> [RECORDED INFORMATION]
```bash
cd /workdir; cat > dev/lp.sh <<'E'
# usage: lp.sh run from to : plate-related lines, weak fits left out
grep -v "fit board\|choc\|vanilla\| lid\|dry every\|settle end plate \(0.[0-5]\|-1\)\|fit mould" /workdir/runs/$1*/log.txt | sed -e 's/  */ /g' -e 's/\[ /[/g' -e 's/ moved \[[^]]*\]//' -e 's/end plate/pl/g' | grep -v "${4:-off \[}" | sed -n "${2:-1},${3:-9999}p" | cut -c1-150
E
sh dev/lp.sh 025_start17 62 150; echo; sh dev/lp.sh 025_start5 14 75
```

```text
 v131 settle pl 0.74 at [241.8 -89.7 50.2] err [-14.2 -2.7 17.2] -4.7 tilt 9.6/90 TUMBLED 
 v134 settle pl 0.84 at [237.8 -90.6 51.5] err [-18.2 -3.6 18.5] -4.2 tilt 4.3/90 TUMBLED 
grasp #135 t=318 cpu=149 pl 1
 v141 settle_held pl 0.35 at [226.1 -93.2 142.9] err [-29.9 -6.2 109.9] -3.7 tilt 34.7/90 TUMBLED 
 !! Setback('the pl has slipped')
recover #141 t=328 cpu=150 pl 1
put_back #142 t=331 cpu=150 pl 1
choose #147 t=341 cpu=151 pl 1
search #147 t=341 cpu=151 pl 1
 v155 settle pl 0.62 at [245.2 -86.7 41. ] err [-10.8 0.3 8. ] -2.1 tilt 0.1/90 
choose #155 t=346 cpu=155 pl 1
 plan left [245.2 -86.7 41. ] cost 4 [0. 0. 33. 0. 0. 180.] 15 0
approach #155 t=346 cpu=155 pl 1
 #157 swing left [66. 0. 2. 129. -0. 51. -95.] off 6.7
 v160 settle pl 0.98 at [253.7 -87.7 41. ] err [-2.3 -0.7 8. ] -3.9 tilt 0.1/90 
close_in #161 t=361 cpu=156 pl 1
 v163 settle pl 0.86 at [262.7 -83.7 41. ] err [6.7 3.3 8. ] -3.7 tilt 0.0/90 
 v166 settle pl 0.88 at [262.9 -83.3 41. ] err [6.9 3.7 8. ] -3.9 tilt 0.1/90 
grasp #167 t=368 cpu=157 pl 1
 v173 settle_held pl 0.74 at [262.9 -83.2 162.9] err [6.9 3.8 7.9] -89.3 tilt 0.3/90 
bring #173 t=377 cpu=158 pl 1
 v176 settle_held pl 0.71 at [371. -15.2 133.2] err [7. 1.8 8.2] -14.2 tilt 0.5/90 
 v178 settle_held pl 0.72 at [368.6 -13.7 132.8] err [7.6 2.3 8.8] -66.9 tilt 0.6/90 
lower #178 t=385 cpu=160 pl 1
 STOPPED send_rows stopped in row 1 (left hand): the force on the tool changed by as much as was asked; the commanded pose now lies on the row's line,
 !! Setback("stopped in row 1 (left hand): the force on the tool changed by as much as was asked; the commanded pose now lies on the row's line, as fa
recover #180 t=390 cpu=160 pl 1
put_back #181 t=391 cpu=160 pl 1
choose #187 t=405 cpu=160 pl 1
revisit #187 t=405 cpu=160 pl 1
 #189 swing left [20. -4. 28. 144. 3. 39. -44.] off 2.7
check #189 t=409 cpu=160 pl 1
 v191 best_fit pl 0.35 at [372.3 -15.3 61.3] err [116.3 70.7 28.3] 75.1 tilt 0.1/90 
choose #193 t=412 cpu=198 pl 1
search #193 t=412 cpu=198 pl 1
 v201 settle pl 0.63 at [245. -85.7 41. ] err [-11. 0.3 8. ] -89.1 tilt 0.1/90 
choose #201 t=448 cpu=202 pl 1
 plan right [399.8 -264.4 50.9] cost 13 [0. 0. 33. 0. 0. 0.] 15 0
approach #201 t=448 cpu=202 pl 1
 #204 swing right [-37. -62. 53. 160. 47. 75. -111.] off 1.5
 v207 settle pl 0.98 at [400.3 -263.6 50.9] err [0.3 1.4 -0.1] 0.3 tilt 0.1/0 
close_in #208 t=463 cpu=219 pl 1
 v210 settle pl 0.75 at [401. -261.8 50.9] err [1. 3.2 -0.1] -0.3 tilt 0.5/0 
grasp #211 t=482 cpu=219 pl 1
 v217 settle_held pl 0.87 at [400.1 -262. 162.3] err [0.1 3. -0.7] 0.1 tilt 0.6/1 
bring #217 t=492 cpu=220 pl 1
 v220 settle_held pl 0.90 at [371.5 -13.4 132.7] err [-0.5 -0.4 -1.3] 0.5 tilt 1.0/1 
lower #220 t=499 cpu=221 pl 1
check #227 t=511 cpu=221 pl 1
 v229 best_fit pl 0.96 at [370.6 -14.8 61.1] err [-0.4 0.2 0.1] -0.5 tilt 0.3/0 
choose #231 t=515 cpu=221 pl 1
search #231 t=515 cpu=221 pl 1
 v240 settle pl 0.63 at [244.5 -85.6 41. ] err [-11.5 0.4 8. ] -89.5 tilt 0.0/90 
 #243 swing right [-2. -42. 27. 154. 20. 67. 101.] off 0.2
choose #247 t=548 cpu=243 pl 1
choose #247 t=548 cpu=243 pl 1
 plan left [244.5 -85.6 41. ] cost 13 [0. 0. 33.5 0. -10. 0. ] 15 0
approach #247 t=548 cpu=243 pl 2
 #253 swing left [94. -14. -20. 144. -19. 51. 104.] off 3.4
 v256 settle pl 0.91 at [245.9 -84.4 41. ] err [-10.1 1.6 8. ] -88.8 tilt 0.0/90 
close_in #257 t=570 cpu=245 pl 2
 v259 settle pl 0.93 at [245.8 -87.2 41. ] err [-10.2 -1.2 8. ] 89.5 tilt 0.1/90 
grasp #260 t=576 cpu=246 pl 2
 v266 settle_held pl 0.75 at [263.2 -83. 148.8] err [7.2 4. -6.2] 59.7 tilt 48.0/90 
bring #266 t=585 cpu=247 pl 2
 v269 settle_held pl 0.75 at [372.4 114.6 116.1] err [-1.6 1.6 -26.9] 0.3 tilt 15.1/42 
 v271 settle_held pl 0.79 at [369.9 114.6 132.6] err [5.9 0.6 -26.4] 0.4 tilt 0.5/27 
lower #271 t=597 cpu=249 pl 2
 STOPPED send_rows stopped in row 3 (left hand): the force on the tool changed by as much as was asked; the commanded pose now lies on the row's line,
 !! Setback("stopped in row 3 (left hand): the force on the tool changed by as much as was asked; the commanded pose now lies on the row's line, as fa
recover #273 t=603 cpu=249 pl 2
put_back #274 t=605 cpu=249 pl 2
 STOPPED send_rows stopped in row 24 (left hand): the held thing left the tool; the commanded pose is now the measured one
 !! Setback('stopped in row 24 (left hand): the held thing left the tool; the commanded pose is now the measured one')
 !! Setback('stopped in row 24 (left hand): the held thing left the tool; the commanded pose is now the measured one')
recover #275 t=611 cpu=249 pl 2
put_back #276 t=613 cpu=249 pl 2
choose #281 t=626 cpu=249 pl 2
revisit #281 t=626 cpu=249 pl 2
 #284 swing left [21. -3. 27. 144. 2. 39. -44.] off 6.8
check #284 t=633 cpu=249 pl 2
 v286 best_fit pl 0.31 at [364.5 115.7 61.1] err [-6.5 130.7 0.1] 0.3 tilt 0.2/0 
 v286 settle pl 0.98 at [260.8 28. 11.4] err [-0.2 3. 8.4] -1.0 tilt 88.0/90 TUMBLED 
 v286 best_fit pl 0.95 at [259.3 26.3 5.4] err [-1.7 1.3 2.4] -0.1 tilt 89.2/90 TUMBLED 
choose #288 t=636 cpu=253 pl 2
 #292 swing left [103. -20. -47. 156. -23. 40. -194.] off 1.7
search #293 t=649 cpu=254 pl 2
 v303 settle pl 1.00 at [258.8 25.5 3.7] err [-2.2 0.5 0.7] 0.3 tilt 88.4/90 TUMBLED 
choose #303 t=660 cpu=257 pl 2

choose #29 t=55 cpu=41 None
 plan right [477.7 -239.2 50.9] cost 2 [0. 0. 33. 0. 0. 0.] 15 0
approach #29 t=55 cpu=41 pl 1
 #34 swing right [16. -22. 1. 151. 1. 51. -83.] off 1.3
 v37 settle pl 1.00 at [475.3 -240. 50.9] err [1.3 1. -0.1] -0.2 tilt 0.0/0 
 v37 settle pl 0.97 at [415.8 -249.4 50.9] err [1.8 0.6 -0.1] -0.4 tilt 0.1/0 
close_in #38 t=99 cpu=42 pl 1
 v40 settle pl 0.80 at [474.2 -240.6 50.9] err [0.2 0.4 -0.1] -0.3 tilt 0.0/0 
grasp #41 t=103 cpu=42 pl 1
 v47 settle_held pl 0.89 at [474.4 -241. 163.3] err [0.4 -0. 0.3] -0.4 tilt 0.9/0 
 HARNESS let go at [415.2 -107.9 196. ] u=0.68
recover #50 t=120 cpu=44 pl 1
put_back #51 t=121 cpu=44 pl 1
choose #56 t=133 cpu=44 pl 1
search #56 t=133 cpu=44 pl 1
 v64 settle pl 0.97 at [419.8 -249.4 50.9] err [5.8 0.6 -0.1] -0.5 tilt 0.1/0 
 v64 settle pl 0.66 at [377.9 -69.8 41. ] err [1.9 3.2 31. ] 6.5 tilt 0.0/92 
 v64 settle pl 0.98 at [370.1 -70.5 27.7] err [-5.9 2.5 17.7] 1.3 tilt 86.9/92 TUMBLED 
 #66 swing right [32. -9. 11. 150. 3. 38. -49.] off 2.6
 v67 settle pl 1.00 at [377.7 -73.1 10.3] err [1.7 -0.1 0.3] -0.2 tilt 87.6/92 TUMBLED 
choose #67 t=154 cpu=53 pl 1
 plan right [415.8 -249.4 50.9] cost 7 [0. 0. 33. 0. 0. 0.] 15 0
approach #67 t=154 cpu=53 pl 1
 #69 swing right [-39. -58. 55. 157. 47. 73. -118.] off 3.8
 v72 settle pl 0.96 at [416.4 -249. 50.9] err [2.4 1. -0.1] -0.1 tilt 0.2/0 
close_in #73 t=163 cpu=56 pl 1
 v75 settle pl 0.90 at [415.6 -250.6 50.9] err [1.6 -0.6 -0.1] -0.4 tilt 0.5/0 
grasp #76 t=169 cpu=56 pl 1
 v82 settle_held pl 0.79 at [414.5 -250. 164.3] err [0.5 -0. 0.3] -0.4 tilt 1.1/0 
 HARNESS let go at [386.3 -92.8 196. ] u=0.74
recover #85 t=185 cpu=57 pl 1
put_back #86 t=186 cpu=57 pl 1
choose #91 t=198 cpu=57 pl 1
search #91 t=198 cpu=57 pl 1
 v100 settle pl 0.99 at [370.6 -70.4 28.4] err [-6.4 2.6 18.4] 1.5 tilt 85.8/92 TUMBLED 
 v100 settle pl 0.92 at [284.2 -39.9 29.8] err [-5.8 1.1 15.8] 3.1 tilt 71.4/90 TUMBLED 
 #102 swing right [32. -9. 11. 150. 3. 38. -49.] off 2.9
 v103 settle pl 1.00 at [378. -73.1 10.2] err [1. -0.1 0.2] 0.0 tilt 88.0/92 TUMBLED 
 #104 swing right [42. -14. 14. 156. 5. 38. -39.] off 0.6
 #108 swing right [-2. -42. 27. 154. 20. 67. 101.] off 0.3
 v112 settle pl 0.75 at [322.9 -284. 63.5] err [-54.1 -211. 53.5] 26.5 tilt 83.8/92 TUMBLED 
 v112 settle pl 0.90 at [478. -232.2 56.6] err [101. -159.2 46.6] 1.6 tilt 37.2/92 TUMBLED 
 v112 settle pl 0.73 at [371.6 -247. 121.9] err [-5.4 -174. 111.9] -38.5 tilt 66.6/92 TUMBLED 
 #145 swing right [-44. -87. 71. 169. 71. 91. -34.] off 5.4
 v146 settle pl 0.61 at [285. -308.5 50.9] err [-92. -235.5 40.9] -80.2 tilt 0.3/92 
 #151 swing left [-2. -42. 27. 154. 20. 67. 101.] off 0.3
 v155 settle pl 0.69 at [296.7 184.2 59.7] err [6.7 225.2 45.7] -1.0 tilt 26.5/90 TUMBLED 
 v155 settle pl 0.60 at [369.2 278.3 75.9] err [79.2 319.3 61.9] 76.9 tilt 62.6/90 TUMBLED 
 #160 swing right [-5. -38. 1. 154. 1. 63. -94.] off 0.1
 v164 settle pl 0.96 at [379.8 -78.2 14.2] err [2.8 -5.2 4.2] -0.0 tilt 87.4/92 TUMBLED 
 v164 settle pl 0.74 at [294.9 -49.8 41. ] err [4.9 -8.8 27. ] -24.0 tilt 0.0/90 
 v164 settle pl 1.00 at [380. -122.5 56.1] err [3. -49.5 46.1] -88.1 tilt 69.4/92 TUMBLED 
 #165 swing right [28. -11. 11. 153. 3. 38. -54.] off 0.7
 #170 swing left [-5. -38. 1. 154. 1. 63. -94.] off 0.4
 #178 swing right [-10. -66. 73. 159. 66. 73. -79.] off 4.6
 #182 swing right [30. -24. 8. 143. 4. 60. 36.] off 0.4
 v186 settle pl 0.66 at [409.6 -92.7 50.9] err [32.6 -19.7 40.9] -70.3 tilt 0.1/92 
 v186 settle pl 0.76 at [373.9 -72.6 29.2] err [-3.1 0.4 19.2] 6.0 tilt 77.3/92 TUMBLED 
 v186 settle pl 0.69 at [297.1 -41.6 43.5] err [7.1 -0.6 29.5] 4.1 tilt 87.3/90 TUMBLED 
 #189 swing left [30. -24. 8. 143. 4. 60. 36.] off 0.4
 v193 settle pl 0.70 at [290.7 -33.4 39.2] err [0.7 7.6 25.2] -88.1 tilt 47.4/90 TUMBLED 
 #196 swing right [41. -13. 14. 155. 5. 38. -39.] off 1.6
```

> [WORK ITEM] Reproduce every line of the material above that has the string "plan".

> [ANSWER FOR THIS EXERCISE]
 plan left [245.2 -86.7 41. ] cost 4 [0. 0. 33. 0. 0. 180.] 15 0
 plan right [399.8 -264.4 50.9] cost 13 [0. 0. 33. 0. 0. 0.] 15 0
 plan left [244.5 -85.6 41. ] cost 13 [0. 0. 33.5 0. -10. 0. ] 15 0
 plan right [477.7 -239.2 50.9] cost 2 [0. 0. 33. 0. 0. 0.] 15 0
 plan right [415.8 -249.4 50.9] cost 7 [0. 0. 33. 0. 0. 0.] 15 0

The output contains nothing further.